Conobbi P. Henry nel 2005. All'epoca io avevo 13 anni. Nelle sue omelie esprimeva una tale certezza dell'amore di Dio per me che accese nella mia anima il desiderio di conoscerLo e di amarLo nella mia adolescenza.
Quando era diacono, a volte veniva insieme ai Servi sacerdoti a casa mia per delle riunioni del Focolare della Madre. Ricordo che una volta chiese di poter vedere la stanza di mio fratello adolescente e cercò di convenlo a togliere i poster delle band di musica rock e heavy metal. Riuscì a convencerlo a toglierne uno o due, i più manifiestamente demoniaci. P. Henry trovò il modo di farlo senza far arrabbiare né offendere mio fratello. Non c'è dubbio che lo fece puramente per amore.
Poco dopo aver conosciuto il Focolare della Madre, cominciai a domandare a Dio quale fosse la mia vocazione. Passarono due anni interi senza risposta! A 15 anni cominciai a prendere più sul serio il discernimento. Mi sforzai di rimuovere tutti i possibili ostacoli per ascoltare la voce del Signore, ma Egli rimaneva in silenzio. Man mano passavano i mesi, cominciai a frustrarmi semper di più. Chiedevo spesso consiglio alle Serve o ai Servi.
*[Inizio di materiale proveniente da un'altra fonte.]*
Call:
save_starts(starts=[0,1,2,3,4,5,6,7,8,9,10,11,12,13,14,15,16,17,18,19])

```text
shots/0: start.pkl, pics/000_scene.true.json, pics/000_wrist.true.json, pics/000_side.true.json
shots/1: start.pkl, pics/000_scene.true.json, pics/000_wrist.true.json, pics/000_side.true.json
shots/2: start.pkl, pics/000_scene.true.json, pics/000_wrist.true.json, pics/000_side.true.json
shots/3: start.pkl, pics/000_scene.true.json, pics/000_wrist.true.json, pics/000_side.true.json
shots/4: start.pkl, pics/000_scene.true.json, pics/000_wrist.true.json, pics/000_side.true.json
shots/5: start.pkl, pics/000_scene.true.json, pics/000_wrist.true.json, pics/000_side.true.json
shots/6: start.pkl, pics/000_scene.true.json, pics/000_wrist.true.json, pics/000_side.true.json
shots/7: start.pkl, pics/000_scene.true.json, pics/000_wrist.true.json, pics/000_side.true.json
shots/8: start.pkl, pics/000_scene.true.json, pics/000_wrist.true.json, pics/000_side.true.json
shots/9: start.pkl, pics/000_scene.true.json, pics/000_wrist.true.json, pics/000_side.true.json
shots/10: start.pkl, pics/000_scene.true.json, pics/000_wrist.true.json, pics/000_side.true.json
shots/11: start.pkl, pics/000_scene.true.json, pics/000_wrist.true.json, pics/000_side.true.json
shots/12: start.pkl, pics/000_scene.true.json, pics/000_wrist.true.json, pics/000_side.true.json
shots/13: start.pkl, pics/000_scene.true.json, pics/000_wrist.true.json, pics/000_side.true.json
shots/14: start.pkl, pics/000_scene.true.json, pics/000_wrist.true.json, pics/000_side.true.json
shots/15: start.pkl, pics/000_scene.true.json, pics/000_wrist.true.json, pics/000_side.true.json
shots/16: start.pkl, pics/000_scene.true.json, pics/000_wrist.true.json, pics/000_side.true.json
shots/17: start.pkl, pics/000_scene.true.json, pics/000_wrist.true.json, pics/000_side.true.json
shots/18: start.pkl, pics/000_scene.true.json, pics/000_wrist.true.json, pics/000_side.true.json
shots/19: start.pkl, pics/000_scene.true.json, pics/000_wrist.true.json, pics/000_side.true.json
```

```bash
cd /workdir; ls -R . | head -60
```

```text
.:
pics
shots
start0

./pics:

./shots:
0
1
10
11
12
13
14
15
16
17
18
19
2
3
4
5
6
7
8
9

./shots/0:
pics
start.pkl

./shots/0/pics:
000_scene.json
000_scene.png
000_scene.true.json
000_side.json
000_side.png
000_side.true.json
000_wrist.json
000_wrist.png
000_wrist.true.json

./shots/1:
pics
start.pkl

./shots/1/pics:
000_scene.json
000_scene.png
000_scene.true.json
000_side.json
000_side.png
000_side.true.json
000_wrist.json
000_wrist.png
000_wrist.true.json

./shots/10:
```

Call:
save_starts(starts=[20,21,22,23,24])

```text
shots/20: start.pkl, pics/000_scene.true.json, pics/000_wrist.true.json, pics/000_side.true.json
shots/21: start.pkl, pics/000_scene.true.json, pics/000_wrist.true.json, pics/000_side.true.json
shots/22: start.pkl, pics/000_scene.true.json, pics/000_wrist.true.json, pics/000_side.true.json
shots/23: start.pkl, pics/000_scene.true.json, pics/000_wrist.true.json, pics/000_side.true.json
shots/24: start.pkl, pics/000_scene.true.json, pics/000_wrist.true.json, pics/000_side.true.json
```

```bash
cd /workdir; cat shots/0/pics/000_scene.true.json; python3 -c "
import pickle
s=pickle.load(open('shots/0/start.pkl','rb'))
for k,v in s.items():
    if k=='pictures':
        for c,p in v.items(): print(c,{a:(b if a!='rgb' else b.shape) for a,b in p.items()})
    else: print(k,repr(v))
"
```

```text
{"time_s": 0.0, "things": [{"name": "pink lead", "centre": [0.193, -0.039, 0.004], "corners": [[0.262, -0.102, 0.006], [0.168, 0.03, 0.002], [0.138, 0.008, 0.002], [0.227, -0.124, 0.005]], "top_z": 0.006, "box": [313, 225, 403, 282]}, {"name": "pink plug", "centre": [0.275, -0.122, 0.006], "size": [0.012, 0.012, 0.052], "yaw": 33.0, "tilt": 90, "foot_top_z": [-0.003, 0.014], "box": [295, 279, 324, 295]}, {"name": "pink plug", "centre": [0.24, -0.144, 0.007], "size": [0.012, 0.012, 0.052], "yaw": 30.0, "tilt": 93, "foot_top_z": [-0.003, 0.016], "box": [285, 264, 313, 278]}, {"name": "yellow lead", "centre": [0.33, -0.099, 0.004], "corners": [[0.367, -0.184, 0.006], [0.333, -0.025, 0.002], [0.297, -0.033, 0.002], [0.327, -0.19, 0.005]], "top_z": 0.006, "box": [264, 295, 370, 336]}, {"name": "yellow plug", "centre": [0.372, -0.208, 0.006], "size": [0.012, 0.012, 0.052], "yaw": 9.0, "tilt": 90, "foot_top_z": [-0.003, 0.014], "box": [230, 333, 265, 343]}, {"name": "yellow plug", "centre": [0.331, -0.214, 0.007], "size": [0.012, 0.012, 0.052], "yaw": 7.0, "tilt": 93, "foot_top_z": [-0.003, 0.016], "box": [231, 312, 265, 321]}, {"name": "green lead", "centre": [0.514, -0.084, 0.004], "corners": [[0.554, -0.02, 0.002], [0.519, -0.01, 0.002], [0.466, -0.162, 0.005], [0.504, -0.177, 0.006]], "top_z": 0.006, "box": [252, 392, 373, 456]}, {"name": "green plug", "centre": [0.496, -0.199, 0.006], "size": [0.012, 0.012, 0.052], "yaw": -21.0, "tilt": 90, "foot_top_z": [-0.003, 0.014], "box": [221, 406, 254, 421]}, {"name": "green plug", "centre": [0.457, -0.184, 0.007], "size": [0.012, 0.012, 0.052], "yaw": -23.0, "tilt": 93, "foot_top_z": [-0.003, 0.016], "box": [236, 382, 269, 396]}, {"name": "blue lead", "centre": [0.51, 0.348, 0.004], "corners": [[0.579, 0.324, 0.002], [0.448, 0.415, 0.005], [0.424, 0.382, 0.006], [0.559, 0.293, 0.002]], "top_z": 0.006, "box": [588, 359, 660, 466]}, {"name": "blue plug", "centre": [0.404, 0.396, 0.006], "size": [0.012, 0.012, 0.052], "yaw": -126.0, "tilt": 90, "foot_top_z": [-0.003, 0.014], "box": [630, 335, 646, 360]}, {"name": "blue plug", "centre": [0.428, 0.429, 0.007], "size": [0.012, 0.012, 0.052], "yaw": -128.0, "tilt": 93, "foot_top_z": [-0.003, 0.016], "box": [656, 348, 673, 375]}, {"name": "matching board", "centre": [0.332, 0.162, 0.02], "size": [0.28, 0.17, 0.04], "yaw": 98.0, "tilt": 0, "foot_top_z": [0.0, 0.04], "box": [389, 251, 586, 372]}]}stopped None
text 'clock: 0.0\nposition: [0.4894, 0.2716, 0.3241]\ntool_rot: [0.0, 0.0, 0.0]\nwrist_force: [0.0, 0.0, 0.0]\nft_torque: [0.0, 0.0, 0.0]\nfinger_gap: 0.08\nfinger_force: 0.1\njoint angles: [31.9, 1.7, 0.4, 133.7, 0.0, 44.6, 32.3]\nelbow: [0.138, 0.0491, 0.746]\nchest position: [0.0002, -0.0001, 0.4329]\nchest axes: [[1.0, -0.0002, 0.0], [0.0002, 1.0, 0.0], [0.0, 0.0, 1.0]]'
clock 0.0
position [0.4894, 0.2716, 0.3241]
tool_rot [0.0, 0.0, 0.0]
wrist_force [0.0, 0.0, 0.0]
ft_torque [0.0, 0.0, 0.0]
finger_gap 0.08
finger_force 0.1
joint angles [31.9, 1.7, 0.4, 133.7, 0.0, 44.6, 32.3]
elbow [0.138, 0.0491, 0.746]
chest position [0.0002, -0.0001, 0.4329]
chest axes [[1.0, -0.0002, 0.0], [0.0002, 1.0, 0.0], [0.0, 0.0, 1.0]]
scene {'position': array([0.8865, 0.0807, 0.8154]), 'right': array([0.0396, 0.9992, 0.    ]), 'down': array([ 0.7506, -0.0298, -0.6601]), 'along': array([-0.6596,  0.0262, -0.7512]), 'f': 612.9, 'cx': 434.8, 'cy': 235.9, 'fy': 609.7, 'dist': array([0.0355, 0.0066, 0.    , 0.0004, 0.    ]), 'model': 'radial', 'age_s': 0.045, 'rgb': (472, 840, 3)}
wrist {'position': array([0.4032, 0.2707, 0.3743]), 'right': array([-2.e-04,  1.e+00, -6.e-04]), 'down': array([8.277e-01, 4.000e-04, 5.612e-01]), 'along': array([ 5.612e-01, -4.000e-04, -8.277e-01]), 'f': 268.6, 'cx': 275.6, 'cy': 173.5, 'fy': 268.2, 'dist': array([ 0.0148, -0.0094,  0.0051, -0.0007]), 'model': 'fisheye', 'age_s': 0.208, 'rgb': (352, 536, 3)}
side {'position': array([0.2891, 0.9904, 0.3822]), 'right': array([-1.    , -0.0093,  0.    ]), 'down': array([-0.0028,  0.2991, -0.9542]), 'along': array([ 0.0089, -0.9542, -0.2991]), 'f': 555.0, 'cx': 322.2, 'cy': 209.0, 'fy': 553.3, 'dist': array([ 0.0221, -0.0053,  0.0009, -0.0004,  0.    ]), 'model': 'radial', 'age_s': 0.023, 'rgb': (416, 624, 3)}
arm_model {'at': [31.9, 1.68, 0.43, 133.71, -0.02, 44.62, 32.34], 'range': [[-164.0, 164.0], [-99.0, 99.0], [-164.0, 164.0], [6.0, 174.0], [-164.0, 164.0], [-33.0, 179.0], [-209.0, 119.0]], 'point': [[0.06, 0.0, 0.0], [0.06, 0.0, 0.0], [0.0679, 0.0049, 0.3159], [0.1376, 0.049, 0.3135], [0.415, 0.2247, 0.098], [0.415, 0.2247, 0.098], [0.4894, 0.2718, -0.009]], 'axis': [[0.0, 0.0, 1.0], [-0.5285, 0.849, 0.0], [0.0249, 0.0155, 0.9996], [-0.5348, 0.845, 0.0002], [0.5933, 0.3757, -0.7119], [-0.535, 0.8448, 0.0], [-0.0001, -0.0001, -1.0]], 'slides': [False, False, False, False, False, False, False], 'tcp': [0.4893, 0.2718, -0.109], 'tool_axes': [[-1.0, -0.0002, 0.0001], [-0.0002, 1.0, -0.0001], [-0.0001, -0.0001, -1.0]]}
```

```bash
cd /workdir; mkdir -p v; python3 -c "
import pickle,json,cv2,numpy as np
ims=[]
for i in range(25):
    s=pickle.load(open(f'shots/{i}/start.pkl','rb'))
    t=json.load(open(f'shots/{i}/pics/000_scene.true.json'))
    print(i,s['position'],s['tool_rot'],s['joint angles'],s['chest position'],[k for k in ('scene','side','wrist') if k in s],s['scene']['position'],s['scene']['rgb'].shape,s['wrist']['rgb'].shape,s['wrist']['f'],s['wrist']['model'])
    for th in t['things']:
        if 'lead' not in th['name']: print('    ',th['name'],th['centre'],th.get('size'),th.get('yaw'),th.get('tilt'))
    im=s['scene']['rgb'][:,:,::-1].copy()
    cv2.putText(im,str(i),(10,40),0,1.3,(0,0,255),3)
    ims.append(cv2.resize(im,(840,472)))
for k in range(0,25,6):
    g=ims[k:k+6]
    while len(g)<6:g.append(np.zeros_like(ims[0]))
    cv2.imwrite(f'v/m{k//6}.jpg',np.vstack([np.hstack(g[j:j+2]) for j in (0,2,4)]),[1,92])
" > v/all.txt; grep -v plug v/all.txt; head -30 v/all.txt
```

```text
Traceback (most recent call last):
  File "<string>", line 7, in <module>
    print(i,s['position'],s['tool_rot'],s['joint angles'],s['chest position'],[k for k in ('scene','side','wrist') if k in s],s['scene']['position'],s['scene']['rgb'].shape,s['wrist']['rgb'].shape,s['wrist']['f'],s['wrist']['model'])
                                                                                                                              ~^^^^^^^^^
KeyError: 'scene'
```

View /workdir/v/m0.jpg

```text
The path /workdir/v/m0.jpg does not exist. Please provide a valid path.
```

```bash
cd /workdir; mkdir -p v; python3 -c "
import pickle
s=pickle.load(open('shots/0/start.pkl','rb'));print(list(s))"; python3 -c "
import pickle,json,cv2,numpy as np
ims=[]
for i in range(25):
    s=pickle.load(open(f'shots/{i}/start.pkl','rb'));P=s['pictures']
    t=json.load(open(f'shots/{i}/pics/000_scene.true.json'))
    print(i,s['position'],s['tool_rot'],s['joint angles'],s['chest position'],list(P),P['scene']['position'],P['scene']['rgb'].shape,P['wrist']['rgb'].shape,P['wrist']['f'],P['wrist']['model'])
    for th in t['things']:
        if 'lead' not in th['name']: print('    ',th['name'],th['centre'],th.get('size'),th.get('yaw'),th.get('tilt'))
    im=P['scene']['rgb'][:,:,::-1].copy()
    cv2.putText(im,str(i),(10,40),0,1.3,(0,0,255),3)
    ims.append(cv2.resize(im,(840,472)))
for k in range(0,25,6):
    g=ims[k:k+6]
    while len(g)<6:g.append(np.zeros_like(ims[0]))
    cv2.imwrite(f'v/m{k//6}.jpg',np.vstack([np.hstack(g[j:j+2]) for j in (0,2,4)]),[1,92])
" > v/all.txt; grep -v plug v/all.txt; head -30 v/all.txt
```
Una volta, dopo una confessione, P. Henry mi suggerì: «Ogni sera di' alla Vergine Maria: “Madre, dammi luce per conoscere la volontà del Signore e forza per fare ciò che Egli dirà”». In quel momento mi riempii di pace e da allora cominciai tutte le sere a pregare con sincerità questa preghiera alla Madonna.
Quando avevo sedici anni, a metà dell'anno, iniziai a desiderare di andare a Messa più spesso. Diverse volte alla settimana prendevo la macchina per raggiungere l'unica Messa che si celebrava la sera a Naples (Florida, USA), a 45 minuti da casa mia. Presto iniziai ad andare a Messa tutti i giorni. Tuttavia stava per cominciare la stagione atletica e la mia squadra contava su di me. Se avessi scelto l'atletica, non sarei potuta andare a Messa in settimana.
In realtà c’erano molte altre ragioni che mi orientavano a non preferire la Messa quotidiana. Quanto più ci riflettevo, più mi pareva ovvio; eppure, continuavo ad avere sete dell’Eucaristia. Decisi di scrivere a P. Henry per chiedergli il suo parere. Gli scrissi una e-mail con una lunga lista di ragioni per le quali sarebbe stato imprudente e persino irresponsabile da parte mia andare a Messa tutti i giorni, per via delle circostanze. Avrei dovuto lasciare l’atletica e deludere la mia squadra. Avrei dovuto spendere molti soldi in benzina, soldi che in realtà non erano nemmeno miei. Avrei avuto meno tempo per svolgere i compiti, cosa che probabilmente avrebbe potuto significare o meno tempo per dormire, o voti più bassi, perché stavo frequentando diversi corsi di livello universitario che esigevano un’intensa dedizione allo studio. Abbandonare la squadra e prendere dei voti più bassi non avrebbe giocato a mio favore nel modulo d’iscrizione per l’anno seguente. Quella decisione avrebbe potuto avere delle serie conseguenze per il mio futuro! E tutto questo mi avrebbe inevitabilmente portato a trascorrere meno tempo con la mia famiglia.
P. Henry mi respuesta: «Ricevere Gesù nell'Eucaristia tutti i giorni merita questo e molto di più!». Semplice, ma assolutamente irrefutabile. Se avesse risposto in un modo più comprensivo, se avesse lasciato la decisione nelle mie mani come se non esistesse una “risposta corretta”, credo che non avrei avuto la forza per scegliere di andare a Messa tutti i giorni. P. Henry fu molto chiaro. La verità della presenza reale di Gesù nell'Eucaristia fece sì che ciò che a me sembrava imprudente e irresponsabile fosse la scelta migliore che potessi fare. Così feci. Il Signore mi spinse interiormente a scegliere Lui al di sopra di tutte le altre cose. Questo cambiò la mia vita radicalmente e, senza dar adito a dubbi, fu un passo fondamentale nel mio cammino verso di Lui.